2010/3/5 土工協・中村満義会長会見/公共事業のあり方、議論深化は変革チャンス

【建設工業新聞 3月5日 記事掲載】

 日本土木工業協会(土工協)の中村満義会長は、4日の理事会後の記者会見で、年度内成立が確定した10年度予算案の公共事業費について、「予算は削減されたが、どこで何をやるのかしっかりと議論し、予算の使い道が明確になれば、公共事業の適正な姿も見えてくる」と述べ、限られた予算の使途が重要だとの考えを強調した。その上で、予算や事業に関する議論が深まることは「大きなチャンスであり、協会活動にとっても新展開を考える契機になる」と議論の活発化に期待を示した。


 公共事業予算の大幅削減について、竹中康一副会長は「交付金がどう使われるのか興味を持っている。地元向けの工事が増えれば、われわれにとっては前年度比18%減以上の影響があるかもしれない」、村重芳雄副会長は「10年度予算の事業が実際に動くのは6月ころになるだろう。景気対策として効果的かどうか見極める必要がある。業界の不安が取り越し苦労であってほしい」と語った。

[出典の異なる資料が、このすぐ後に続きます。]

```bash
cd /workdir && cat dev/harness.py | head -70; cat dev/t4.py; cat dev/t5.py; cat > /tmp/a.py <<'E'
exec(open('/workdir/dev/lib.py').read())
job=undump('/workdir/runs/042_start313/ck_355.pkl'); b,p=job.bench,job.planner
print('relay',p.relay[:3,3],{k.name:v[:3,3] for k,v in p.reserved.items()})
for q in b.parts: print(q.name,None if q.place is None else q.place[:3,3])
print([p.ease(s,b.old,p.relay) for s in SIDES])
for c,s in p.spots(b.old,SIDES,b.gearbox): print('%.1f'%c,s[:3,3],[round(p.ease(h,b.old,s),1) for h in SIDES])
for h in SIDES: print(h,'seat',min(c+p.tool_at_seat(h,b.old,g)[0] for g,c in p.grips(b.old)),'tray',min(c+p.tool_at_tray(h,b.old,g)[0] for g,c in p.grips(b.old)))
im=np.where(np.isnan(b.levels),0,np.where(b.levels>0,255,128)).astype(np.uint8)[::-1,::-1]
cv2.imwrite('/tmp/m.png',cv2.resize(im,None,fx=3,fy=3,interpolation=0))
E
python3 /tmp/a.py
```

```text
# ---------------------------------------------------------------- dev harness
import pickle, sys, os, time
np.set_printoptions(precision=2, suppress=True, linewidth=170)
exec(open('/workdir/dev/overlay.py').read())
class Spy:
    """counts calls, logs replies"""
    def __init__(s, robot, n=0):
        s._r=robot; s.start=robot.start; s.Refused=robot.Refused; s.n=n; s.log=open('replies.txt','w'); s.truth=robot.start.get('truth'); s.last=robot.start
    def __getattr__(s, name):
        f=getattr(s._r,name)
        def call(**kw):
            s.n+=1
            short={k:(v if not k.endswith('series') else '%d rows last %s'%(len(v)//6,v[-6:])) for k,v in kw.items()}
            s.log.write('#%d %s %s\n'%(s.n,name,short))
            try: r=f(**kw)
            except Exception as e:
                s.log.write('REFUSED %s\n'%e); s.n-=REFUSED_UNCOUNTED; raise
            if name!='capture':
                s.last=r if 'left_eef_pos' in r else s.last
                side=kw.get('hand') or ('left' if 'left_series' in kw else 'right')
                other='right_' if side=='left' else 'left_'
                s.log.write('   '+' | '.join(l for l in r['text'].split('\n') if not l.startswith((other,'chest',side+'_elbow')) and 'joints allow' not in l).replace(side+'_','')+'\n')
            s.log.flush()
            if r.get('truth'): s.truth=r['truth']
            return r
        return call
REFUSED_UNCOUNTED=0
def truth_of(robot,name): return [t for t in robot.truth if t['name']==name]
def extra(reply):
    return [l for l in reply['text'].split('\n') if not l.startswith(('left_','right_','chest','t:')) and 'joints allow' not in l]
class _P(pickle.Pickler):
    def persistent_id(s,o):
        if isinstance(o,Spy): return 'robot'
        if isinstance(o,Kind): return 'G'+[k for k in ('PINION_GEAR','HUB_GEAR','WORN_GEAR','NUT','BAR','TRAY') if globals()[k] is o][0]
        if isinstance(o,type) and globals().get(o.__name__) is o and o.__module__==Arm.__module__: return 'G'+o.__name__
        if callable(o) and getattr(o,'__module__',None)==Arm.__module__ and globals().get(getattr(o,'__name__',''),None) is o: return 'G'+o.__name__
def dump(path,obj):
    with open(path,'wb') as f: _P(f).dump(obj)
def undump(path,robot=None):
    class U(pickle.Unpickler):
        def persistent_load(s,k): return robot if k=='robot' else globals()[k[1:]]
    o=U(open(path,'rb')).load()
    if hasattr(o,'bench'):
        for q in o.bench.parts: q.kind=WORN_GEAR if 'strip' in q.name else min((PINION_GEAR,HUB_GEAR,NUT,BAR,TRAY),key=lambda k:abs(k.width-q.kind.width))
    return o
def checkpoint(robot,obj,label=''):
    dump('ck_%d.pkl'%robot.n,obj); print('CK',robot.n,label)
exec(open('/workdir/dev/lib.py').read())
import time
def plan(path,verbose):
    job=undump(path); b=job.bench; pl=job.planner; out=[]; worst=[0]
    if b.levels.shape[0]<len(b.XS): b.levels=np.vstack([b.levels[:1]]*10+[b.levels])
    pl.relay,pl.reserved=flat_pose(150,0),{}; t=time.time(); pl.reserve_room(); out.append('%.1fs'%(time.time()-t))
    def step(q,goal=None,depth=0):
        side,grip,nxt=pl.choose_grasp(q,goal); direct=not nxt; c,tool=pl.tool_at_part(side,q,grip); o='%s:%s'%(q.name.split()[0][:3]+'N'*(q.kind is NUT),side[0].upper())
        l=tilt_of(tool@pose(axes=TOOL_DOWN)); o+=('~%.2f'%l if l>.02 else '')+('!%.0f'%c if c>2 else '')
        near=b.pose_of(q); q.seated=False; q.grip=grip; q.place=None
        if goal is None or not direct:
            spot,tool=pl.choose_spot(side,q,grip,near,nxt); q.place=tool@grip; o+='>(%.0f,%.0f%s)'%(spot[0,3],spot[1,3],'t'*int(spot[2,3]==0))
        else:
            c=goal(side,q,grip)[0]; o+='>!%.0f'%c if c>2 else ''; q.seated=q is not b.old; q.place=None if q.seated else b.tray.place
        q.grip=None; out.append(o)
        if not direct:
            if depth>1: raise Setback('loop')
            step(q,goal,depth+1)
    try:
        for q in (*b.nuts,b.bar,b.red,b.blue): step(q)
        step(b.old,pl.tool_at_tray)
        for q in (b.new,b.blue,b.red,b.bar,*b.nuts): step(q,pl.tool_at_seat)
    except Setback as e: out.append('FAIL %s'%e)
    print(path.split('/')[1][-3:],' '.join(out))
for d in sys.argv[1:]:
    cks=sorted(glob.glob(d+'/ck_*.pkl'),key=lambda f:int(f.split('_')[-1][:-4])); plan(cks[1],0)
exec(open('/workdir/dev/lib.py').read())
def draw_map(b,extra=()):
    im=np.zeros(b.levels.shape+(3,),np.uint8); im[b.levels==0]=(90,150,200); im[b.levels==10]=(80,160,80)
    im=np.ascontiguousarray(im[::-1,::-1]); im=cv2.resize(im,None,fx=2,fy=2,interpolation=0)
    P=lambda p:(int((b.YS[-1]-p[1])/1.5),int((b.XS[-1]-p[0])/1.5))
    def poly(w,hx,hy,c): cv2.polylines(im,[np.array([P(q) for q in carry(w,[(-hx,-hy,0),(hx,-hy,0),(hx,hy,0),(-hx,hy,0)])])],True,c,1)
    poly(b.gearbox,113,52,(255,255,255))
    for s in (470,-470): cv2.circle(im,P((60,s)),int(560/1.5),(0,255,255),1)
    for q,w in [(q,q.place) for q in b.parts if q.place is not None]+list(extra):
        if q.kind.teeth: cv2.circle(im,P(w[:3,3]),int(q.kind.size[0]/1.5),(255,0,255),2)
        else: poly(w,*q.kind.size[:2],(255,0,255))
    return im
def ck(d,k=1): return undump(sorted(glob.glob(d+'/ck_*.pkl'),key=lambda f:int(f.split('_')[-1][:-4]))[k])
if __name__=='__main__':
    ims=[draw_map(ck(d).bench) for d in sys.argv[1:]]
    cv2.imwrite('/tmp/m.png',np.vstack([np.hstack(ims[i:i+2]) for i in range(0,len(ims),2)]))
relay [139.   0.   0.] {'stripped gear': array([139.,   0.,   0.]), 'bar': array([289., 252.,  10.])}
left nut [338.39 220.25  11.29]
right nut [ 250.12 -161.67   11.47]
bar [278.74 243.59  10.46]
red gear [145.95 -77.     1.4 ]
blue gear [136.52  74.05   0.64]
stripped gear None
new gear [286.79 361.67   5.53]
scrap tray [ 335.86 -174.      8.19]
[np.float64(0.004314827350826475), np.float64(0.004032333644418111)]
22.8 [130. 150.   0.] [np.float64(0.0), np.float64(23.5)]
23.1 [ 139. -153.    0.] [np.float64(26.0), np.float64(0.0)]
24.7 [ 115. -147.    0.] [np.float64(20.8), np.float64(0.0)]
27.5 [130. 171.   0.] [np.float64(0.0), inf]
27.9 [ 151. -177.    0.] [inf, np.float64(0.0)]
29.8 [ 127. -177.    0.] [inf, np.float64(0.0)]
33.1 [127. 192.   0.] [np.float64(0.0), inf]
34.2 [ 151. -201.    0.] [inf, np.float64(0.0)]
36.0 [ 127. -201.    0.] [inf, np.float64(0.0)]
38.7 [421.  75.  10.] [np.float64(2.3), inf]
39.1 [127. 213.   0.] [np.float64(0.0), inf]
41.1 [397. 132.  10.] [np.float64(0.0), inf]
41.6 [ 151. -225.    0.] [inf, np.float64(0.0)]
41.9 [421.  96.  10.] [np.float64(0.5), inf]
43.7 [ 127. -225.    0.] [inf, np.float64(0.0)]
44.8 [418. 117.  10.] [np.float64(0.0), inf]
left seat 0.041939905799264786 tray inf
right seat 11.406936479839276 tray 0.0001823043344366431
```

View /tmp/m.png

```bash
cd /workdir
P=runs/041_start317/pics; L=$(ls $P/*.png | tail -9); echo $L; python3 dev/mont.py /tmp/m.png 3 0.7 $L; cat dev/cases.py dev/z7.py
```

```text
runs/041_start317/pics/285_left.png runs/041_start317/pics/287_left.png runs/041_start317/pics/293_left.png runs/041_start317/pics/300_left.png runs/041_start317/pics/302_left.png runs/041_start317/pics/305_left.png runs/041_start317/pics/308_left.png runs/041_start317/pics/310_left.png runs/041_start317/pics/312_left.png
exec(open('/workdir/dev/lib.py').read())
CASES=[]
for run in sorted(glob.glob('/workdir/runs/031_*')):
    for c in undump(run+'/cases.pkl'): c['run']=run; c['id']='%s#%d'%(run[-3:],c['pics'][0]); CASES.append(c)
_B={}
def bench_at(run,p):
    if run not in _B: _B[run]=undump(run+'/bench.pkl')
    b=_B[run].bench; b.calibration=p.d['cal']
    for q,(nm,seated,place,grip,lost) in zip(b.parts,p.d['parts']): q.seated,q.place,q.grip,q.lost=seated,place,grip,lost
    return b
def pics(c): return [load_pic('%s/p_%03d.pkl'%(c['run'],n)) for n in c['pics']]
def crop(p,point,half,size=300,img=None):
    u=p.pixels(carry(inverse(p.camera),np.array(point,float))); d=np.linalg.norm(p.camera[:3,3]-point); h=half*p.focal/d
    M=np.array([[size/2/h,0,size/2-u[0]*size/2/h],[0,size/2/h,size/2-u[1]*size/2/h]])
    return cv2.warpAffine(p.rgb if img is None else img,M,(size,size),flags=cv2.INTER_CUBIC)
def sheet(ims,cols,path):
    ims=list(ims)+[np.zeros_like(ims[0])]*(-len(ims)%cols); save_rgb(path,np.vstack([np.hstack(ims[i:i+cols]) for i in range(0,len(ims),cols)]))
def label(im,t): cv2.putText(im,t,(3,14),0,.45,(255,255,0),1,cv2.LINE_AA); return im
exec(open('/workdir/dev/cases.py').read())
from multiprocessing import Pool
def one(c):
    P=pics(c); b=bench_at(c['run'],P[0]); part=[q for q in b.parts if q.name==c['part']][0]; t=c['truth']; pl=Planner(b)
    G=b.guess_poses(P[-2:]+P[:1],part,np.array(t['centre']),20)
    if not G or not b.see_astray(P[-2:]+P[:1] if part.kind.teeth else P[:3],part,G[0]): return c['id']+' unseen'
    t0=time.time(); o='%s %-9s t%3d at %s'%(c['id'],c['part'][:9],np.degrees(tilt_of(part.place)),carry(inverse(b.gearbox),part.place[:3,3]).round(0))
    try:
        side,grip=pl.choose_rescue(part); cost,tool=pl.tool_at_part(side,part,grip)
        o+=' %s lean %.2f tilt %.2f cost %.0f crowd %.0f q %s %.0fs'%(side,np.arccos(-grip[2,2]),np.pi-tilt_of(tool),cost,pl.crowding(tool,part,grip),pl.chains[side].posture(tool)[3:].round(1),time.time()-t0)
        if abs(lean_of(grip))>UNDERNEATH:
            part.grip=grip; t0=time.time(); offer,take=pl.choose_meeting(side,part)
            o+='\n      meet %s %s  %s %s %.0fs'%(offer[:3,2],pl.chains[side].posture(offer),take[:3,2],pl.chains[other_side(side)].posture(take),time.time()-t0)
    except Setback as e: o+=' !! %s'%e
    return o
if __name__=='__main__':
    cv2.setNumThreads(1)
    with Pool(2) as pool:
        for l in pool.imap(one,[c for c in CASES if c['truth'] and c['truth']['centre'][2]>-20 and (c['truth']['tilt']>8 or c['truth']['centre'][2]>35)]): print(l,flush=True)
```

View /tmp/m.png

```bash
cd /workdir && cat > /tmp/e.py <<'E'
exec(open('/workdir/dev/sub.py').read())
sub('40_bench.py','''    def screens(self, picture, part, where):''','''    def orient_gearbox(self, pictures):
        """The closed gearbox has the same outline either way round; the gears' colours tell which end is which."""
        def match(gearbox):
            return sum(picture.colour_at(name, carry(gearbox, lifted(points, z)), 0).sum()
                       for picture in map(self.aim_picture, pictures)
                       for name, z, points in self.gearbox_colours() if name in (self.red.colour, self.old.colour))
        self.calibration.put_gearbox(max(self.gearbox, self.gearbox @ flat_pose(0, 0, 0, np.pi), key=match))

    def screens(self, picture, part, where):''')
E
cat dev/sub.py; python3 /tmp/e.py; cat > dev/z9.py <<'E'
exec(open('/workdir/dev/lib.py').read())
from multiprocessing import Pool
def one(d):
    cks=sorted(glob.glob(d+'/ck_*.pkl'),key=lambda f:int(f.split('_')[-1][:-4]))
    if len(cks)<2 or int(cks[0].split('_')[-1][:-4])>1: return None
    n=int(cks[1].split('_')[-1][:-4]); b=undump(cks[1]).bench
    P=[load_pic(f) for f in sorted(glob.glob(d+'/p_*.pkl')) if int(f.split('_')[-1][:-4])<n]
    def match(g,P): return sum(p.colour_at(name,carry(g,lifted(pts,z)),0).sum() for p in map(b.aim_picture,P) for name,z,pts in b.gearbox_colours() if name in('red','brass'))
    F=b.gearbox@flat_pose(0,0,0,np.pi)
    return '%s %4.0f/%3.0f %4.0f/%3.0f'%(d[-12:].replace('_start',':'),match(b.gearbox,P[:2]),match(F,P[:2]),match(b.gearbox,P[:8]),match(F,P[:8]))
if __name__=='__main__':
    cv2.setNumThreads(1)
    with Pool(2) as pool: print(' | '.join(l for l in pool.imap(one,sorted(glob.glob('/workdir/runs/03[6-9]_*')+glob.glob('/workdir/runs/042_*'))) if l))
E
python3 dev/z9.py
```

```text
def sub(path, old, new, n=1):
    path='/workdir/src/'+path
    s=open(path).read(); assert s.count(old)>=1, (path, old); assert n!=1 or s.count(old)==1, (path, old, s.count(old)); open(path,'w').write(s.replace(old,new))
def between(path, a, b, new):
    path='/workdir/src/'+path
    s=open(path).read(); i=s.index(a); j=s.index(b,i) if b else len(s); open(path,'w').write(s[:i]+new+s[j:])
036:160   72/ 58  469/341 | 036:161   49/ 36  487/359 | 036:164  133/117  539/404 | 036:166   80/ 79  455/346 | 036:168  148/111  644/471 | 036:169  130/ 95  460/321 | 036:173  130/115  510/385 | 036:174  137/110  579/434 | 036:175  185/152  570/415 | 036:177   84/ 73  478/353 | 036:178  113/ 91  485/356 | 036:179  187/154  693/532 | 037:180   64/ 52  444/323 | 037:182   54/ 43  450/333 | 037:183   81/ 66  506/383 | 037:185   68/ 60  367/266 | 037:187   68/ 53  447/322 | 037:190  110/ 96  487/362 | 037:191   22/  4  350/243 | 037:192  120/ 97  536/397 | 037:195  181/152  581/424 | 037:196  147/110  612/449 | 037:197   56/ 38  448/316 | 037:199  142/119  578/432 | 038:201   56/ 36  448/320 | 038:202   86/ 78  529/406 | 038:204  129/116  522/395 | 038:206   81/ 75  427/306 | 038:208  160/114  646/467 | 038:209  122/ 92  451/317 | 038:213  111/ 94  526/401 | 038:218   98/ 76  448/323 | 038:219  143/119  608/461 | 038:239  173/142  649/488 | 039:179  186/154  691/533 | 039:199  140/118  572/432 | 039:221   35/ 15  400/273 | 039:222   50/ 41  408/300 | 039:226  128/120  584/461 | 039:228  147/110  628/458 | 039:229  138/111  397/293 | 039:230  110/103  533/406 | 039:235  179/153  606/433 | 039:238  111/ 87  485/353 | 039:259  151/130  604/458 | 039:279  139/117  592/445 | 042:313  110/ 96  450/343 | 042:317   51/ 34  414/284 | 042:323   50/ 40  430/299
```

 ハイチとチリで巨大地震が発生し、大きな被害が出たことについて、中村会長は「(日本にも大きな災害が)来るかもしれないという心構えが必要」と述べ、両国の災害を教訓に防災対策に万全を期するべきだとの考えを示した。村重副会長は「(予算案では)防災対策が脇に置かれているような状態」と懸念を表明。大田弘副会長は「日本は長い時間をかけて安全な国土を造り上げてきた。長期的な視点が欠けると、災害が起きてからの対応になる」と警鐘を鳴らした。


 このほか中村会長はリニア中央新幹線について「建設業界でもニーズに沿って技術開発などが進むのではないか」と整備事業への期待を示した。